One of the central challenges for synthetic chemists is to impose control over free radicals. Highly reactive molecules with an unpaired electron, free radicals may be familiar to you; these are the type of molecules we take antioxidant supplements for, in an effort to tame oxidative stress.
In the world of synthetic chemistry, however, free radicals hold a lot of promise.
"Free radical chemistry is very useful for the synthesis of both bioactive small molecules and everyday polymers," said UC Santa Barbara chemistry professor Yang Yang, an author of a paper on the matter that appears in Nature Catalysis. "However, imposing stereocontrol over free-radical mediated reactions has eluded the asymmetric catalysis community for decades. We're trying to develop biocatalytic strategies to further push the boundaries of free radical chemistry."

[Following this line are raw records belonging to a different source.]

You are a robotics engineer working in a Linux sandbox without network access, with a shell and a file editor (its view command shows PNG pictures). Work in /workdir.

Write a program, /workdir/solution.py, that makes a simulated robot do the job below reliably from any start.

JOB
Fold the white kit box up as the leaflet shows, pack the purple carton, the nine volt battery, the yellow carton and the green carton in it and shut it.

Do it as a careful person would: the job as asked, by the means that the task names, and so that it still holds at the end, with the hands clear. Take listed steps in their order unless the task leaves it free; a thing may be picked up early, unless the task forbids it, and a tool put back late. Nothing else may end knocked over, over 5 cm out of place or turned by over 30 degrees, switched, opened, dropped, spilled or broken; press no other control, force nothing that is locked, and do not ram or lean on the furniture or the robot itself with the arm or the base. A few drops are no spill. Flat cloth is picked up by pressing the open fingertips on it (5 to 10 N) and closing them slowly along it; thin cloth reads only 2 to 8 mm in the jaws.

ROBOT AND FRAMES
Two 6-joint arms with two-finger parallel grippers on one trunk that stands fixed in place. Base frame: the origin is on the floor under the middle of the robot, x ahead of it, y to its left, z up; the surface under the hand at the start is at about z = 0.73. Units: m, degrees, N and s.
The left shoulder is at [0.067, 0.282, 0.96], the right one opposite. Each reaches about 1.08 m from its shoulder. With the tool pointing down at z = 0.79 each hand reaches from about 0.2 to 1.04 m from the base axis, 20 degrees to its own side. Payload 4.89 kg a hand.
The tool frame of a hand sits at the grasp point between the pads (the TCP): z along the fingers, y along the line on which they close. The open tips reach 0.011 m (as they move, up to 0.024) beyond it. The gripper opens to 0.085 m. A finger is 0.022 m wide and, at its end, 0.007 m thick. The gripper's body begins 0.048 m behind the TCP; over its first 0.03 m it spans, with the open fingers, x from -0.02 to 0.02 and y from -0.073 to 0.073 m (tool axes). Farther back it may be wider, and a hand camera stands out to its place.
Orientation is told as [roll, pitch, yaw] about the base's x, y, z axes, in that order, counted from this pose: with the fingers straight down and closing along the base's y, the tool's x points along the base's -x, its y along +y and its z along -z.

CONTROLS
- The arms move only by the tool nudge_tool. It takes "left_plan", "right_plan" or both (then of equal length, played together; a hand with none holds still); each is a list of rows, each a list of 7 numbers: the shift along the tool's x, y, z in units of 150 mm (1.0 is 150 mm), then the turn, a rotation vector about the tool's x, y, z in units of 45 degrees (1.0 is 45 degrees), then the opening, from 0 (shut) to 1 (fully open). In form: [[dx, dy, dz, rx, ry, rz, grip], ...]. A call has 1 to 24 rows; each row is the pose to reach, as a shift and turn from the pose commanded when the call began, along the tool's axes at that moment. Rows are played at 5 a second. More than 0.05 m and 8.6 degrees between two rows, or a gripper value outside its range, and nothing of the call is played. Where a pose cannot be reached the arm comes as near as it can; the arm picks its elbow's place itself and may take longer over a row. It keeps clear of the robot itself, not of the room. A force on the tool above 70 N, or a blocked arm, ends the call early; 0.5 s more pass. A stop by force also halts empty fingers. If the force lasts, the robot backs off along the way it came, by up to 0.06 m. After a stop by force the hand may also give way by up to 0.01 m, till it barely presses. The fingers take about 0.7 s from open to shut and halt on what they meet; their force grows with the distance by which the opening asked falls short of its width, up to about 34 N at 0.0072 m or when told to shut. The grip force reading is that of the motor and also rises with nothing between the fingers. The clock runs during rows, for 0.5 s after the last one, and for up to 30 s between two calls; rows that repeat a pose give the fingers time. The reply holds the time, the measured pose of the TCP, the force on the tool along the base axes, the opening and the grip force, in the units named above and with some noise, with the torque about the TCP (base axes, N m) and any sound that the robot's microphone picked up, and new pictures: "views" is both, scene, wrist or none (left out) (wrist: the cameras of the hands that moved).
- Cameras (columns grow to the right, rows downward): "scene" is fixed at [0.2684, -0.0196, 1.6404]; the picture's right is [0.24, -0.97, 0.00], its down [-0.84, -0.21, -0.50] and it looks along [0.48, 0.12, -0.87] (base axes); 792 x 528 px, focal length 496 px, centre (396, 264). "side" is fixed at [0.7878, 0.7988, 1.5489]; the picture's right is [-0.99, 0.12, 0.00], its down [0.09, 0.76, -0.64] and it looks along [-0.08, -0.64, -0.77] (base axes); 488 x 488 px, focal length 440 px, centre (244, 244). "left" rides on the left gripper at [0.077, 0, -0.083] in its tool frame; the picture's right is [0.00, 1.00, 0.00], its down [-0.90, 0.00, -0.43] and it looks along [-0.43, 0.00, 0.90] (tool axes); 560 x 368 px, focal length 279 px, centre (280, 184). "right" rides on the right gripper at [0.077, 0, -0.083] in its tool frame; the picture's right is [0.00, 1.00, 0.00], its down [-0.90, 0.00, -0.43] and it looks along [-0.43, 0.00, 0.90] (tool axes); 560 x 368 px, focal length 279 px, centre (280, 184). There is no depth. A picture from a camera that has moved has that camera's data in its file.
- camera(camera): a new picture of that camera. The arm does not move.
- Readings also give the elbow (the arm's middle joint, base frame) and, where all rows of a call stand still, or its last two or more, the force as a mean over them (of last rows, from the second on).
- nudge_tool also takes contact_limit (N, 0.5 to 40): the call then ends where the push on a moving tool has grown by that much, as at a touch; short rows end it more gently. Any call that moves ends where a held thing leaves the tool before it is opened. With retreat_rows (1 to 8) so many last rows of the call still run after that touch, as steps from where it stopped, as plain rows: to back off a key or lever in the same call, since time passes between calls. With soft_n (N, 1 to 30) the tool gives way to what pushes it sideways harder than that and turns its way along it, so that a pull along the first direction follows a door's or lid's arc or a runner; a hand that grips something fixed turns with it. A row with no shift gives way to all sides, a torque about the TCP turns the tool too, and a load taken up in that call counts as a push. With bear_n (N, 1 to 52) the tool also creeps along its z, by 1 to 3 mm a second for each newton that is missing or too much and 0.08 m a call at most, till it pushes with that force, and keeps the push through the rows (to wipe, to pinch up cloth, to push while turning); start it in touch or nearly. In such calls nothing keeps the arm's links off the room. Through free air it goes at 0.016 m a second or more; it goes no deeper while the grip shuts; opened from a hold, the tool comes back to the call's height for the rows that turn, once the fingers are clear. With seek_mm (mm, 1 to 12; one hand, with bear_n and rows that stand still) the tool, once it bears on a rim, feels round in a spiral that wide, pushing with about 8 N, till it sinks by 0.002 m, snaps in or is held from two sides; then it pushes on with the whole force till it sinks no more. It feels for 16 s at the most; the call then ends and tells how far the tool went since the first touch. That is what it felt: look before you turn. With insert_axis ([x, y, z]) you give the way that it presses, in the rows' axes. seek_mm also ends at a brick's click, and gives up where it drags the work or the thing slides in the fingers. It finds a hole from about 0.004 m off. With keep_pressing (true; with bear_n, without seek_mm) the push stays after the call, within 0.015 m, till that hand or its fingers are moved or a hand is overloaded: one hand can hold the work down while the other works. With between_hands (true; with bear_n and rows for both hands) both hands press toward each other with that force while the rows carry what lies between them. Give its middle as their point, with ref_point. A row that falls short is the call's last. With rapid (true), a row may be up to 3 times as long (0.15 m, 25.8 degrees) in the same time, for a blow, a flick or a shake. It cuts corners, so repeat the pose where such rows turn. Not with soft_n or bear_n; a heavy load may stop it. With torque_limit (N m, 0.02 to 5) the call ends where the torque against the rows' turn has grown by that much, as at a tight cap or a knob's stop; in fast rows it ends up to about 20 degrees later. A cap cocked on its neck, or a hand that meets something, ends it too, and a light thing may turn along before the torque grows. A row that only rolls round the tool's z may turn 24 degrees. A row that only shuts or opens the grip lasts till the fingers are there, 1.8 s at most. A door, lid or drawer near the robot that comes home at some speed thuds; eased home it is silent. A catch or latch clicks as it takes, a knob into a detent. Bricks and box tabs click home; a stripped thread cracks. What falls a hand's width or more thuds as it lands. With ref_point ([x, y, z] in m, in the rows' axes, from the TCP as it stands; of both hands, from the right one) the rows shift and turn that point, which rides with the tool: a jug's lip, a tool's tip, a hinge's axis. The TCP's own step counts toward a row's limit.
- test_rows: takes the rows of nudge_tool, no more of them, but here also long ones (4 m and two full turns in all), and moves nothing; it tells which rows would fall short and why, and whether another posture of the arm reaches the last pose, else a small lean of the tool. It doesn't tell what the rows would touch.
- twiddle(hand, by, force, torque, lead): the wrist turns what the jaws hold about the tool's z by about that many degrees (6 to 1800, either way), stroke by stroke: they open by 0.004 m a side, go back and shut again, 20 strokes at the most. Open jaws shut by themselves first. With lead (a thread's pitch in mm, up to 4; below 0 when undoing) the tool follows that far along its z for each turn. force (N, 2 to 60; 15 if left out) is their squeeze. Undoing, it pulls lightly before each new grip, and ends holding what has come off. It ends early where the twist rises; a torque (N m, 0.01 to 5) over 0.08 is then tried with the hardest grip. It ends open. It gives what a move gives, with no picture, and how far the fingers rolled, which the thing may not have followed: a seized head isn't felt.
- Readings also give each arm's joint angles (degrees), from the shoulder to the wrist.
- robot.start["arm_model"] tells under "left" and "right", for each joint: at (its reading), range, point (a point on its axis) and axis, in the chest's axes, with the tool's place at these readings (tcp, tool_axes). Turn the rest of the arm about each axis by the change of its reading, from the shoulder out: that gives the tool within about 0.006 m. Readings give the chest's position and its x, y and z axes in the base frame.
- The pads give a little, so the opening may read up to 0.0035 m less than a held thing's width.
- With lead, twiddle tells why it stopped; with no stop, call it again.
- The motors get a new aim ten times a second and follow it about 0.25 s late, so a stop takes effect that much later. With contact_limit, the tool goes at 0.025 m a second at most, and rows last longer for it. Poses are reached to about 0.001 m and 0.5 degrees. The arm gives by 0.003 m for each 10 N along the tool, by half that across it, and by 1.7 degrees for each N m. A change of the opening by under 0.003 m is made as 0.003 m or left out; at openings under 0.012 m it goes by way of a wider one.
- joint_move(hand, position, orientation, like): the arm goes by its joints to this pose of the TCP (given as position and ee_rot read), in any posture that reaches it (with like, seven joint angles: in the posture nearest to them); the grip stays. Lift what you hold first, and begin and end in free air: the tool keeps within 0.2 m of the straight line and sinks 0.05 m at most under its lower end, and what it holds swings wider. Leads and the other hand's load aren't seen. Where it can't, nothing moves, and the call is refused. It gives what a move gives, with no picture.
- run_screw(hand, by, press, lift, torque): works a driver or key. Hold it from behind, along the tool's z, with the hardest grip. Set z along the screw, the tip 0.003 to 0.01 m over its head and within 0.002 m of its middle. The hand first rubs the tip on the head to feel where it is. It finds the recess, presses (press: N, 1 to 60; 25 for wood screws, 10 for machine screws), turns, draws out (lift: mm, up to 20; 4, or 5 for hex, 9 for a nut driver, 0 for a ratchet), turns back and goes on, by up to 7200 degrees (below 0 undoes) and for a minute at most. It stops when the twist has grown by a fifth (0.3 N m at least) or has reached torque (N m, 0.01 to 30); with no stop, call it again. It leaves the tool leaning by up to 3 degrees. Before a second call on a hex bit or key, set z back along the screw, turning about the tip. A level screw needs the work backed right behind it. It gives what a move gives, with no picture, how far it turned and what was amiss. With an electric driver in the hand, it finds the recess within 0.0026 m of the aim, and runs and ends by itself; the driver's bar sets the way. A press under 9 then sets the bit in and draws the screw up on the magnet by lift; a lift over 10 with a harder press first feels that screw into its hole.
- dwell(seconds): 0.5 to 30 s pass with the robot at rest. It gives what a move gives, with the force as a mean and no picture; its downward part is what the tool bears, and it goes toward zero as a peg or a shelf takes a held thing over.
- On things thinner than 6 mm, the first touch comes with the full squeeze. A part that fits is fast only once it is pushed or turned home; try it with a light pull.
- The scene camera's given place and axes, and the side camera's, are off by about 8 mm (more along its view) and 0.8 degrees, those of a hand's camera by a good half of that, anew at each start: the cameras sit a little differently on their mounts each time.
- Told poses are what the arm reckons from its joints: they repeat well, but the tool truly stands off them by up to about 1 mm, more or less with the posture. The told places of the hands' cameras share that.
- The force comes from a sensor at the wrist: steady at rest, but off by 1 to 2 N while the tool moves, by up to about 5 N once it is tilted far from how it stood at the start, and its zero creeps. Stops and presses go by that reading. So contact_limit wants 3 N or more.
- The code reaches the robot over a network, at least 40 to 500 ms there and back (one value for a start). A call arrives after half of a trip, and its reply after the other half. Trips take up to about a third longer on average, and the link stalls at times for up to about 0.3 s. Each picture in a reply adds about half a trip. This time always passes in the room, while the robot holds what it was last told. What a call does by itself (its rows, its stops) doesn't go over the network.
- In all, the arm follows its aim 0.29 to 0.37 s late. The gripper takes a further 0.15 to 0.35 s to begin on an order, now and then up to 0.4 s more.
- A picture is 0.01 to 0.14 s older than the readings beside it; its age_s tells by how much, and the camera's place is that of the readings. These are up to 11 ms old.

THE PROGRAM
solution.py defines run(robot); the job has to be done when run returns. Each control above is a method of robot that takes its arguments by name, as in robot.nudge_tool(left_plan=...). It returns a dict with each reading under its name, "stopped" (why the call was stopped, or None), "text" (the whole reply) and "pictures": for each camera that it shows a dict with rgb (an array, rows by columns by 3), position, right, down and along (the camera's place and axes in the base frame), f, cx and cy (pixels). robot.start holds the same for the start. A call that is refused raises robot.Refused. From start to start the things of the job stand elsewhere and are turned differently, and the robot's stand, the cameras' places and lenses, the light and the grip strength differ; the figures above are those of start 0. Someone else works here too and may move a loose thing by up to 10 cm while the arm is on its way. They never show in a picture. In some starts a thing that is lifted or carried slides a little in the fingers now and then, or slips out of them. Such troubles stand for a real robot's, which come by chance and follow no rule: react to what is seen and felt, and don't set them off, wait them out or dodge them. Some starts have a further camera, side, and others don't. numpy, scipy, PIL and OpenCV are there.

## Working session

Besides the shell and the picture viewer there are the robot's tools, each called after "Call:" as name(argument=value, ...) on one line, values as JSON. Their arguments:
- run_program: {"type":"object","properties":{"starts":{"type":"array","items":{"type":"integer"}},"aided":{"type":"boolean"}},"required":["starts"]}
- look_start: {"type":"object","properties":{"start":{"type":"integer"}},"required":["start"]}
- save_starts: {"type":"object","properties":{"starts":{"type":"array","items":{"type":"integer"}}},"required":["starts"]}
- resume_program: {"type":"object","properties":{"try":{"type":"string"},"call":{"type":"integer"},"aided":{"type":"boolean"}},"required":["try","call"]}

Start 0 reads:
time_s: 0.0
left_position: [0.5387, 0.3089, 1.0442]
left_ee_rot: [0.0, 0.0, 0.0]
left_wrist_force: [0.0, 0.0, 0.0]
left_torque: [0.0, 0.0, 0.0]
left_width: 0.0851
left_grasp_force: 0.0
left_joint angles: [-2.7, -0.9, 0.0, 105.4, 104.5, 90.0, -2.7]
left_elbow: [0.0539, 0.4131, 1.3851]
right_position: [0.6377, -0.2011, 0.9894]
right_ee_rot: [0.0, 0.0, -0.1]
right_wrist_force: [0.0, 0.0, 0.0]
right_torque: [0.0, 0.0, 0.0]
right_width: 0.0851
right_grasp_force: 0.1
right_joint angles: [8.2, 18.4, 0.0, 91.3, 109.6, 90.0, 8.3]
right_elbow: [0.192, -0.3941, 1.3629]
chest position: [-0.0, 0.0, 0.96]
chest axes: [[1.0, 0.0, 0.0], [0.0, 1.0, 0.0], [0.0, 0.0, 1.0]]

To fully unlock the synthetic potential of free radicals, Yang and colleagues focus on stereochemistry -- also known as 3D chemistry, which focuses on the three-dimensional orientation of atoms and molecules. The stereochemistry of organic molecules has a significant impact on their properties. For example, (S)-carvone or "left-handed" carvone is the primary ingredient that accounts for the distinctive odor of mint. In contrast, (R)-carvone or "right-handed" carvone is found in caraway seeds and has a completely different smell. Thus, to precisely control the stereochemistry is a major goal of synthetic chemistry. To achieve it, chemists turned to catalysts, substances that enable chemical reactions without themselves being consumed or transformed in the process, making them reusable.
Achieving this type of stereocontrol is no small feat. "In general, steering free radicals towards desired stereochemistry is very difficult," Yang said. Free radicals, once formed, do not interact tightly with the catalyst. Additionally, these radicals are essentially free in another sense -- they can quickly wander away from potential reactive sites.
But Yang and collaborators have a few tricks up their sleeves: metalloenzymes -- naturally occurring proteins with a reactive metal center, able to generate and rein in those free radicals for selective transformations.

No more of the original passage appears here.